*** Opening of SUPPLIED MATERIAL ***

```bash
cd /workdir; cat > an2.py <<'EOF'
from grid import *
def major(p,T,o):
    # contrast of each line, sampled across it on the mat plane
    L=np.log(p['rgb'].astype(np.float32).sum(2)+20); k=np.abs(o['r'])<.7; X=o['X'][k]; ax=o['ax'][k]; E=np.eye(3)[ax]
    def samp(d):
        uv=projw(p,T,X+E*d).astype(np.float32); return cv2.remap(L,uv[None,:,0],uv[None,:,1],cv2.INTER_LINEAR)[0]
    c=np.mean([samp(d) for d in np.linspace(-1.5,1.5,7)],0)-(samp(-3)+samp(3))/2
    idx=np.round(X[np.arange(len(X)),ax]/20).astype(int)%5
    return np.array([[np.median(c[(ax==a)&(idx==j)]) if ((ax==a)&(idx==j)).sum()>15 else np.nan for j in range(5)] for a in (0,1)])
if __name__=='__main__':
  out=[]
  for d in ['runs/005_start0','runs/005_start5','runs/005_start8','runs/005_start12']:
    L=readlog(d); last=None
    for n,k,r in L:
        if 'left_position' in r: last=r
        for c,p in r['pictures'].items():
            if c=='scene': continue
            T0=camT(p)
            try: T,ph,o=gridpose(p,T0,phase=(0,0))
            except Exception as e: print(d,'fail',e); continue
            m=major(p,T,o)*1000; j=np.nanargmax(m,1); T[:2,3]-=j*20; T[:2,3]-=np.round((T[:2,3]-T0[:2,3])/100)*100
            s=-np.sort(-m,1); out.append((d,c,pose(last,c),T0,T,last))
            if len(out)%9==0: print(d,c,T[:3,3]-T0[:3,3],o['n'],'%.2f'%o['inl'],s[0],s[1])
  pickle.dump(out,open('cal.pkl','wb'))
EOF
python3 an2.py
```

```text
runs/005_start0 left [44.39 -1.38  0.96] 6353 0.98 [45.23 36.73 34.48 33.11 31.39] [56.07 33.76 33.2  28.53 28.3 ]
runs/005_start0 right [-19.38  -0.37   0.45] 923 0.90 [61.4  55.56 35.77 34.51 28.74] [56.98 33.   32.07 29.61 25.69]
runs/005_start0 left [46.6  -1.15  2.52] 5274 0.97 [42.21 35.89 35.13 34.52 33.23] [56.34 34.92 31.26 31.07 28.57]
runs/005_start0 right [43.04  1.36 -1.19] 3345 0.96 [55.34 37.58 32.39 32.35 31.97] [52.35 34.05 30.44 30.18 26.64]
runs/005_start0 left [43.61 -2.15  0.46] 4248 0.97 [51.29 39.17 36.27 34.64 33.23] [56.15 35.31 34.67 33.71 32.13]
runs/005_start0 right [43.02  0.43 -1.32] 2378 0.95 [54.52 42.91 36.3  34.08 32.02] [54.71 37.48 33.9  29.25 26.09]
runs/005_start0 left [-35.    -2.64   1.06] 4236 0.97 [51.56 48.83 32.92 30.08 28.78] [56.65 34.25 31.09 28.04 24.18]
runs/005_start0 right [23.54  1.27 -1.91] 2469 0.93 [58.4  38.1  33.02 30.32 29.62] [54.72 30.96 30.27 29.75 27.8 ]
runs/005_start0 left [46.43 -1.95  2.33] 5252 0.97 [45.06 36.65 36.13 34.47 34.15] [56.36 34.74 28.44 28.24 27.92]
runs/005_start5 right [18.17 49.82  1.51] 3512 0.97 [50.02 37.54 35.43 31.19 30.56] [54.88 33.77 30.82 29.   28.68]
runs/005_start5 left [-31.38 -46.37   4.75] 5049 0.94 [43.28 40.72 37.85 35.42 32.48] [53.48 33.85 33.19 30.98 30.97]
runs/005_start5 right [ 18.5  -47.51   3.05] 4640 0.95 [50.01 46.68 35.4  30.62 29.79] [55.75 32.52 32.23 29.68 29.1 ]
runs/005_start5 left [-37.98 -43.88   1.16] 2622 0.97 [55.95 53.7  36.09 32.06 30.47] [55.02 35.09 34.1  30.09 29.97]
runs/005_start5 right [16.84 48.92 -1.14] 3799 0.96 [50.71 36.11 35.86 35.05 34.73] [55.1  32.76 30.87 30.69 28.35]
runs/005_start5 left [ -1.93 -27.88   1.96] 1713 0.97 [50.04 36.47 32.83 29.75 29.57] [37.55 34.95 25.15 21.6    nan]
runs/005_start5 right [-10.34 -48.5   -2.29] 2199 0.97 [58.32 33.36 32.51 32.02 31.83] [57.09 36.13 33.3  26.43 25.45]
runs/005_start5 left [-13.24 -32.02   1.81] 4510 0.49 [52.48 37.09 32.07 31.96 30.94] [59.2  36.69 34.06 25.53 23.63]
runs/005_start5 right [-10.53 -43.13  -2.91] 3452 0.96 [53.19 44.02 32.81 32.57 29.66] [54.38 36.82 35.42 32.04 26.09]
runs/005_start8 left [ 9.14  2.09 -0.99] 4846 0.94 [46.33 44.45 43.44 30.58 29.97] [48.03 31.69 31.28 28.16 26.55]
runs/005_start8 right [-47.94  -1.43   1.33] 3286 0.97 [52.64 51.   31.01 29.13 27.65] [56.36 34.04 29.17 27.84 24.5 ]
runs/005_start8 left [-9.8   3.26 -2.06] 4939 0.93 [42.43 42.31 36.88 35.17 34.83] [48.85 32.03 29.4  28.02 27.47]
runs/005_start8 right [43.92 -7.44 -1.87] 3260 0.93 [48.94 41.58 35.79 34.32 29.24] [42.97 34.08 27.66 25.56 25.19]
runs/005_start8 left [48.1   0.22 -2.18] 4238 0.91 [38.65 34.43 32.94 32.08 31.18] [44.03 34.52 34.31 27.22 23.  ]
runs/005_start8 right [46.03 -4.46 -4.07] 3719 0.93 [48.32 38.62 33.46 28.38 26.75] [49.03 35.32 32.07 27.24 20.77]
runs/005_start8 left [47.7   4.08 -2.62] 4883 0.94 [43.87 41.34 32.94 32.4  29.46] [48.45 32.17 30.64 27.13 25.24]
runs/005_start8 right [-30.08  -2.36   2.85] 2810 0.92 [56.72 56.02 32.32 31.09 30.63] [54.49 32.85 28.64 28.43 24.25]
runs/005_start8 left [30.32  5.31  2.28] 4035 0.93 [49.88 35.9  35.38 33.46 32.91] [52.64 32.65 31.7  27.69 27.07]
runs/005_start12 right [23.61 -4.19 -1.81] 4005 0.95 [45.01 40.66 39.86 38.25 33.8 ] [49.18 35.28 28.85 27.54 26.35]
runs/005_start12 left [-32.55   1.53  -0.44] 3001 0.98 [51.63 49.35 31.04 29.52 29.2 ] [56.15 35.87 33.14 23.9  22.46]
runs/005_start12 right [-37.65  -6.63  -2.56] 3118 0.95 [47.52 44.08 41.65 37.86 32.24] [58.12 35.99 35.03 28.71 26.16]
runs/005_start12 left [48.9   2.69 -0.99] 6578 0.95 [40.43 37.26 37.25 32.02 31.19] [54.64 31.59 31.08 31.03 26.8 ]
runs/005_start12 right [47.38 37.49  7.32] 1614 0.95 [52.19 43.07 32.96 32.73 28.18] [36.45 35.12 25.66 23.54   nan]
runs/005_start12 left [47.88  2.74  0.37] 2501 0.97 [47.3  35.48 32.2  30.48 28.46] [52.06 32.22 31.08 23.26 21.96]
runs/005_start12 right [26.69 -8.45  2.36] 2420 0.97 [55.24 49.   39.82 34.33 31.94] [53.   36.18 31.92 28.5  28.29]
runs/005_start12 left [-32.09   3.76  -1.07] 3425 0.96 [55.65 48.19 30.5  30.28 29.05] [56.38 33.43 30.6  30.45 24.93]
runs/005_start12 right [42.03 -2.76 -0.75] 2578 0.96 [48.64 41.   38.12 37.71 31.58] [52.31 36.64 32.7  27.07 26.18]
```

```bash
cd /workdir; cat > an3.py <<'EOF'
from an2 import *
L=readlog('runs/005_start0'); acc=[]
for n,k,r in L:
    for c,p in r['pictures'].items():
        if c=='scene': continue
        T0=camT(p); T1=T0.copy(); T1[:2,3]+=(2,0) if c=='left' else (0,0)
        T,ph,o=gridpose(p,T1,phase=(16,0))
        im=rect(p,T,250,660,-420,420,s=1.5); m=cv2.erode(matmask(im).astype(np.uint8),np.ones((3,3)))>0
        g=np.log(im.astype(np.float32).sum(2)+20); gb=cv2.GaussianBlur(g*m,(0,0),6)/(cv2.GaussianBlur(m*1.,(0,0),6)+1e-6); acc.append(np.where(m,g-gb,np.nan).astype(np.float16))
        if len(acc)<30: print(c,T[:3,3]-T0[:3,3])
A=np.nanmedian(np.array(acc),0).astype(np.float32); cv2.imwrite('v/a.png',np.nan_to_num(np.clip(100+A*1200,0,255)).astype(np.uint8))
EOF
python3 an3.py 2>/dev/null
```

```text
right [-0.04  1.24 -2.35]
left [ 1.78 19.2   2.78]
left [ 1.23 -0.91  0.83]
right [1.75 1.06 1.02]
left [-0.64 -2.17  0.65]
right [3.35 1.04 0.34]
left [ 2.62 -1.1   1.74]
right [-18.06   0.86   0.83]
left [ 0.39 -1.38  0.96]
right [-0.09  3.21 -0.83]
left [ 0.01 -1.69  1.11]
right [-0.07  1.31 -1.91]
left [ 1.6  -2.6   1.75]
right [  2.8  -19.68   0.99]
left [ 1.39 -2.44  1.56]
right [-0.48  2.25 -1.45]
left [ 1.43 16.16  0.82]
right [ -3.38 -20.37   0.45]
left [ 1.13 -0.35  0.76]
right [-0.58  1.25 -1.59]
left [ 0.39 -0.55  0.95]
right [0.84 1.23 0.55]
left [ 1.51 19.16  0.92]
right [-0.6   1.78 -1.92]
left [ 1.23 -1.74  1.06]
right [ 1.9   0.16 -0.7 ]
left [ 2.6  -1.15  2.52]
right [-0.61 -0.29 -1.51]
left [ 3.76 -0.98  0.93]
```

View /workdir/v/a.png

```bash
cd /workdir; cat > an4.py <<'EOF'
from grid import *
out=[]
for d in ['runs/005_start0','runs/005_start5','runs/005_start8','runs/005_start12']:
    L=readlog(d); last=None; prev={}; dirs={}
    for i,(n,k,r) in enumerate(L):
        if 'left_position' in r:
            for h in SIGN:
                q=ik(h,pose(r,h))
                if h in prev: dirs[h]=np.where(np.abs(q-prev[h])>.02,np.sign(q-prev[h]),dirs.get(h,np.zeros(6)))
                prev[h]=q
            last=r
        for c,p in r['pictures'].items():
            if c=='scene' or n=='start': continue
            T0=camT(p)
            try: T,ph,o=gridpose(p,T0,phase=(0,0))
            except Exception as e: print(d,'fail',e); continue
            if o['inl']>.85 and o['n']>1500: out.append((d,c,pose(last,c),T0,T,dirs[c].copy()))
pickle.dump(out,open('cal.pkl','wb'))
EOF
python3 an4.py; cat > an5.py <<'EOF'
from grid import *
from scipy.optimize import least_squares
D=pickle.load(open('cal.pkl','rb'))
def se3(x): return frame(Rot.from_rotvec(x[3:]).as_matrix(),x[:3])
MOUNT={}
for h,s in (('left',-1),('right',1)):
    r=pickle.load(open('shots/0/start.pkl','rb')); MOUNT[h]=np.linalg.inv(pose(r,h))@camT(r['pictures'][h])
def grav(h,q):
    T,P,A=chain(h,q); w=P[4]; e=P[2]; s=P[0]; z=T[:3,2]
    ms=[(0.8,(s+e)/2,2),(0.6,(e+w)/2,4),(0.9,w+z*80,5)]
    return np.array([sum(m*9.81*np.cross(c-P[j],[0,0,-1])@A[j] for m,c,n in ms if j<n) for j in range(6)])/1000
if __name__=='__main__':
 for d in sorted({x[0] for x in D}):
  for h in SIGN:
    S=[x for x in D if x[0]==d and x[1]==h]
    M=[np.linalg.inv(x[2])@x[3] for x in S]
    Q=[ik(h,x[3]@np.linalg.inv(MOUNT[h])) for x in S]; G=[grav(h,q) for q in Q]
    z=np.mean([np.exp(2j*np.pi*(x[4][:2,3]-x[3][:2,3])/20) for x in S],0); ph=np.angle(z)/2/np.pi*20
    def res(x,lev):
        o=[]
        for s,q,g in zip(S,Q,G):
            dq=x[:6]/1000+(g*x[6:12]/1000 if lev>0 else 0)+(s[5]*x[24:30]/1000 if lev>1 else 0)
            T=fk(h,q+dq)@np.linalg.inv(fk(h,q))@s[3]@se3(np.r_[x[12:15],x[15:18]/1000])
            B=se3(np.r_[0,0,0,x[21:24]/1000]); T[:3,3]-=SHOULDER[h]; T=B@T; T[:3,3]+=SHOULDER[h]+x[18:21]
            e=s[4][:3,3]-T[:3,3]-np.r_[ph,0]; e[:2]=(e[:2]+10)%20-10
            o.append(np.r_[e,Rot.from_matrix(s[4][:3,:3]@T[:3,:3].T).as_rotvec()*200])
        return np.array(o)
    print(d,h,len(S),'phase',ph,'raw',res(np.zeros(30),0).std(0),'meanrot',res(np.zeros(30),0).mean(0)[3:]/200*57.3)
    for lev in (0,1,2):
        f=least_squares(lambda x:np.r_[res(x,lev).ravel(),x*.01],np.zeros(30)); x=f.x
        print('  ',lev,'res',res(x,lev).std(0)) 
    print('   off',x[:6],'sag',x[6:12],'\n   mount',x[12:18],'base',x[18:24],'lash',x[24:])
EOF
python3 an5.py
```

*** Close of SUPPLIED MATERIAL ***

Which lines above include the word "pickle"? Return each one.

  pickle.dump(out,open('cal.pkl','wb'))
pickle.dump(out,open('cal.pkl','wb'))
D=pickle.load(open('cal.pkl','rb'))
    r=pickle.load(open('shots/0/start.pkl','rb')); MOUNT[h]=np.linalg.inv(pose(r,h))@camT(r['pictures'][h])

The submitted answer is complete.